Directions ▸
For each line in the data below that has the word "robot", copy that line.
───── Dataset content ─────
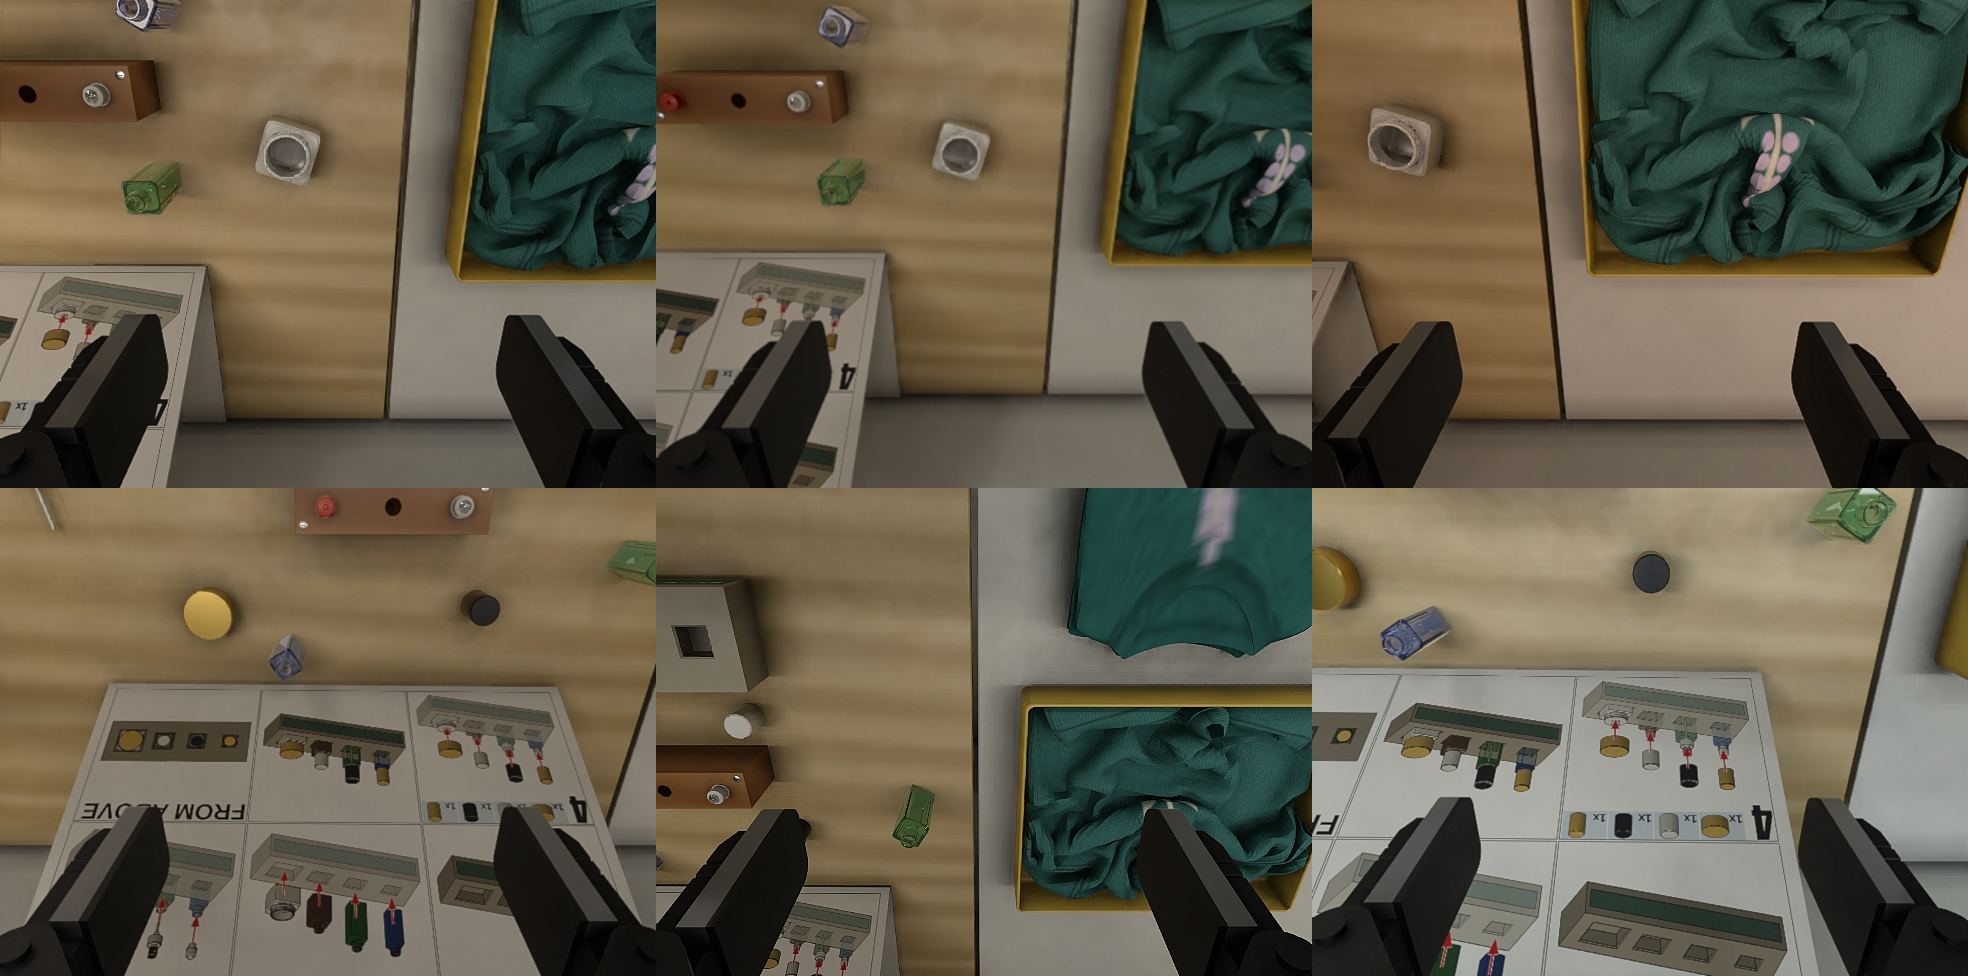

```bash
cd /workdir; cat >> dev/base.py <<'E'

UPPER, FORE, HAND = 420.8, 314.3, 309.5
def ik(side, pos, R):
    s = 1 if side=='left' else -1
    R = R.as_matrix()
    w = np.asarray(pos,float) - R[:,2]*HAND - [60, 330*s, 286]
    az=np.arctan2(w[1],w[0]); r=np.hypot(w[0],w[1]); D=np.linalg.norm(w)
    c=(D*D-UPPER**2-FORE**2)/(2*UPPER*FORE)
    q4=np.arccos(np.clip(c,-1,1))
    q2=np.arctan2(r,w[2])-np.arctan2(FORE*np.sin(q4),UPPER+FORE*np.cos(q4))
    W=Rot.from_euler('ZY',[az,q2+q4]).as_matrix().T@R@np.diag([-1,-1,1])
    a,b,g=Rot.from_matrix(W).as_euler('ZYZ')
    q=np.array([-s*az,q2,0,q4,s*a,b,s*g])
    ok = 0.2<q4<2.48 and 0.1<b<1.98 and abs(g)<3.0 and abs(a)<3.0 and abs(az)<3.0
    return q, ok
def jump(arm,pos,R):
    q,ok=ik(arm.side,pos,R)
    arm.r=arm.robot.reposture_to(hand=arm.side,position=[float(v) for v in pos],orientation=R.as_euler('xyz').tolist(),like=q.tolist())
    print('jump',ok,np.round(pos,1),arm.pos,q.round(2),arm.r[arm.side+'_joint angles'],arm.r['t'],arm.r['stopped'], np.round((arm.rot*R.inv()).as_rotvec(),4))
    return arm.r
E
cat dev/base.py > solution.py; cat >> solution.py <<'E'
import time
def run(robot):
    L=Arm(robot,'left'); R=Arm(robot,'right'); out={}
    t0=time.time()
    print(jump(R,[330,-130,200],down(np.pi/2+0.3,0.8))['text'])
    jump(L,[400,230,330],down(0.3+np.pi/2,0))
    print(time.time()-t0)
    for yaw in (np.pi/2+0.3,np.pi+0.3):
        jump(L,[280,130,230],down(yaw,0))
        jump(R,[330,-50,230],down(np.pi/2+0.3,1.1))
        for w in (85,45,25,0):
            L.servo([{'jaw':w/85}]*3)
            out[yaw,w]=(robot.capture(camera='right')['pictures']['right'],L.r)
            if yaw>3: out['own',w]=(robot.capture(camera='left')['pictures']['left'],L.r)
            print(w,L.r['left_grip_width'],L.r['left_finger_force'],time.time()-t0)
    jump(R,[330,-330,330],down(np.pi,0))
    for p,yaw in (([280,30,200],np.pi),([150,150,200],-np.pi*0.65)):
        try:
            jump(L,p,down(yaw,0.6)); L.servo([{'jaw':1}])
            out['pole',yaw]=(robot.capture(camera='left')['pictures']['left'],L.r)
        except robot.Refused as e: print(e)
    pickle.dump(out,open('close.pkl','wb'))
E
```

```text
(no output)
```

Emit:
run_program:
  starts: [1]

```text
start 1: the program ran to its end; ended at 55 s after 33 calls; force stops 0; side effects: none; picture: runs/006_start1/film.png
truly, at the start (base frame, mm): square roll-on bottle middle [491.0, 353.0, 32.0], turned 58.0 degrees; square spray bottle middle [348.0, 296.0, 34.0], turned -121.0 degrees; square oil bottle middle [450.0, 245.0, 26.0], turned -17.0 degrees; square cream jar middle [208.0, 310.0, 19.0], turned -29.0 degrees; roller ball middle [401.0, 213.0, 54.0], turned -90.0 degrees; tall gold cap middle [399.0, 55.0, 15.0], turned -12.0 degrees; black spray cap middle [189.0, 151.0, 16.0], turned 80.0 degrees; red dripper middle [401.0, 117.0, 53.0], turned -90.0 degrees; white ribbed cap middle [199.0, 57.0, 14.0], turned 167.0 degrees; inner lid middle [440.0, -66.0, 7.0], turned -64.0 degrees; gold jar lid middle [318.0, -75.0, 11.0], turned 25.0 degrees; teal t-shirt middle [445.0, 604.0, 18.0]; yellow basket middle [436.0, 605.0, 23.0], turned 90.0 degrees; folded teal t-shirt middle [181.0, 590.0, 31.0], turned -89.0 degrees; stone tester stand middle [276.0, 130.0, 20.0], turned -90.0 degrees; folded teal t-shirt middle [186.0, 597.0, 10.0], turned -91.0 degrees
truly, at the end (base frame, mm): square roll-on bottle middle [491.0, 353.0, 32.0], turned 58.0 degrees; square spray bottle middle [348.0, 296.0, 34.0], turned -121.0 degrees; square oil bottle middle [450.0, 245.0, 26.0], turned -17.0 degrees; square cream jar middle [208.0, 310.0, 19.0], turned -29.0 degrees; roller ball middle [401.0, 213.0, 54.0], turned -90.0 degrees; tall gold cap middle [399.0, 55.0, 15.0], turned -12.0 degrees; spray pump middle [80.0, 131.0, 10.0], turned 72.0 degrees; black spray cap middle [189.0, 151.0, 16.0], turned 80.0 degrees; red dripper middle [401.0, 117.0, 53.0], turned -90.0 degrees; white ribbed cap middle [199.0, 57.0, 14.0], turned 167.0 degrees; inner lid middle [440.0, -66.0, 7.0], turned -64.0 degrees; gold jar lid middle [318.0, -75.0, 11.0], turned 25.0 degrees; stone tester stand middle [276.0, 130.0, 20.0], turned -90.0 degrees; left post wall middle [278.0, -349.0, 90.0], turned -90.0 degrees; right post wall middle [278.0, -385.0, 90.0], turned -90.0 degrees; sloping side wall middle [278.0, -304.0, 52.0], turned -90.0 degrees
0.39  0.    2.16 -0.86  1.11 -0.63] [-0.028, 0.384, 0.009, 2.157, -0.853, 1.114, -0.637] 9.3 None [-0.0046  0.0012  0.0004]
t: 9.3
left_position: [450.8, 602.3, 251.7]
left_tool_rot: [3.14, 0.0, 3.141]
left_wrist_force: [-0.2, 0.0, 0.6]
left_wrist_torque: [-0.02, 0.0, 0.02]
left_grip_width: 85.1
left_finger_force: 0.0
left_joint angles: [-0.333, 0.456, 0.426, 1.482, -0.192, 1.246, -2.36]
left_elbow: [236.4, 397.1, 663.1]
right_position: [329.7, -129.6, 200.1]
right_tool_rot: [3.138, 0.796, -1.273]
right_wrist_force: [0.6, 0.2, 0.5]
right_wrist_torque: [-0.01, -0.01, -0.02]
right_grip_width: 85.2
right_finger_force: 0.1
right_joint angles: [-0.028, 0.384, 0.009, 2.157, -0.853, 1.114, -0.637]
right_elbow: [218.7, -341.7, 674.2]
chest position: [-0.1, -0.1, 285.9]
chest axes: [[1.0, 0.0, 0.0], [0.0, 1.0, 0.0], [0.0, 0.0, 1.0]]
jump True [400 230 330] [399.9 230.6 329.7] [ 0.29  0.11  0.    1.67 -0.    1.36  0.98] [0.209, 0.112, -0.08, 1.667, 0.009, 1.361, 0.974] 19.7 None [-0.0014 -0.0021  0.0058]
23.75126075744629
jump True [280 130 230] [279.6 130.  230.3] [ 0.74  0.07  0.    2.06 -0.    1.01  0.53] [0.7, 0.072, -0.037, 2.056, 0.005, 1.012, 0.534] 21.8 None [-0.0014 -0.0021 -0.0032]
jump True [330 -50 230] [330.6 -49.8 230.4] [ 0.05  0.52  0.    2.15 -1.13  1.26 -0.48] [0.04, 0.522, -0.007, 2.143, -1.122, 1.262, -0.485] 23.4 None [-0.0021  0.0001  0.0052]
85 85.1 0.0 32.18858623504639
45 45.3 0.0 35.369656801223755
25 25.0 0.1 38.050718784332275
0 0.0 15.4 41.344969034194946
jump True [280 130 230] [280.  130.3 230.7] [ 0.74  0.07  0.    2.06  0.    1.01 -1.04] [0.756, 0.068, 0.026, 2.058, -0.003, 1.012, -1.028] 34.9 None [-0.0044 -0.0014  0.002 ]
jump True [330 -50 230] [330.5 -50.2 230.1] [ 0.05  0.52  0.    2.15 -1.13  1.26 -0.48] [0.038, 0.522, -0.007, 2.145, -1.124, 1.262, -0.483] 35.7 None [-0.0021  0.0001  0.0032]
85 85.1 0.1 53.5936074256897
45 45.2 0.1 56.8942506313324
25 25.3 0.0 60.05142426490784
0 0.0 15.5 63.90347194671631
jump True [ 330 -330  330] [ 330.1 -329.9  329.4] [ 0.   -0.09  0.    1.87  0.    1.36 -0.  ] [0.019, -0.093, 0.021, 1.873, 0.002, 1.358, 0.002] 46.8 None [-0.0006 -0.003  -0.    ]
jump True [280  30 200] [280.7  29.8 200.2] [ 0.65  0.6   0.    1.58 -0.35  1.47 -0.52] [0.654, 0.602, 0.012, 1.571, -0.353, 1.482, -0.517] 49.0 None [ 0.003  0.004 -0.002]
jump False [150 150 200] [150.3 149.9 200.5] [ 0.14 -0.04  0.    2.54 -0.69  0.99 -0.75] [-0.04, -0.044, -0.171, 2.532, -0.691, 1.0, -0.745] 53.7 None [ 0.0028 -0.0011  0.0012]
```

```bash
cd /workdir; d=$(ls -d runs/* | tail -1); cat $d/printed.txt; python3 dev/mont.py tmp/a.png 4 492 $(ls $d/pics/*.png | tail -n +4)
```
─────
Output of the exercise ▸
    arm.r=arm.robot.reposture_to(hand=arm.side,position=[float(v) for v in pos],orientation=R.as_euler('xyz').tolist(),like=q.tolist())
def run(robot):
    L=Arm(robot,'left'); R=Arm(robot,'right'); out={}
            out[yaw,w]=(robot.capture(camera='right')['pictures']['right'],L.r)
            if yaw>3: out['own',w]=(robot.capture(camera='left')['pictures']['left'],L.r)
            out['pole',yaw]=(robot.capture(camera='left')['pictures']['left'],L.r)
        except robot.Refused as e: print(e)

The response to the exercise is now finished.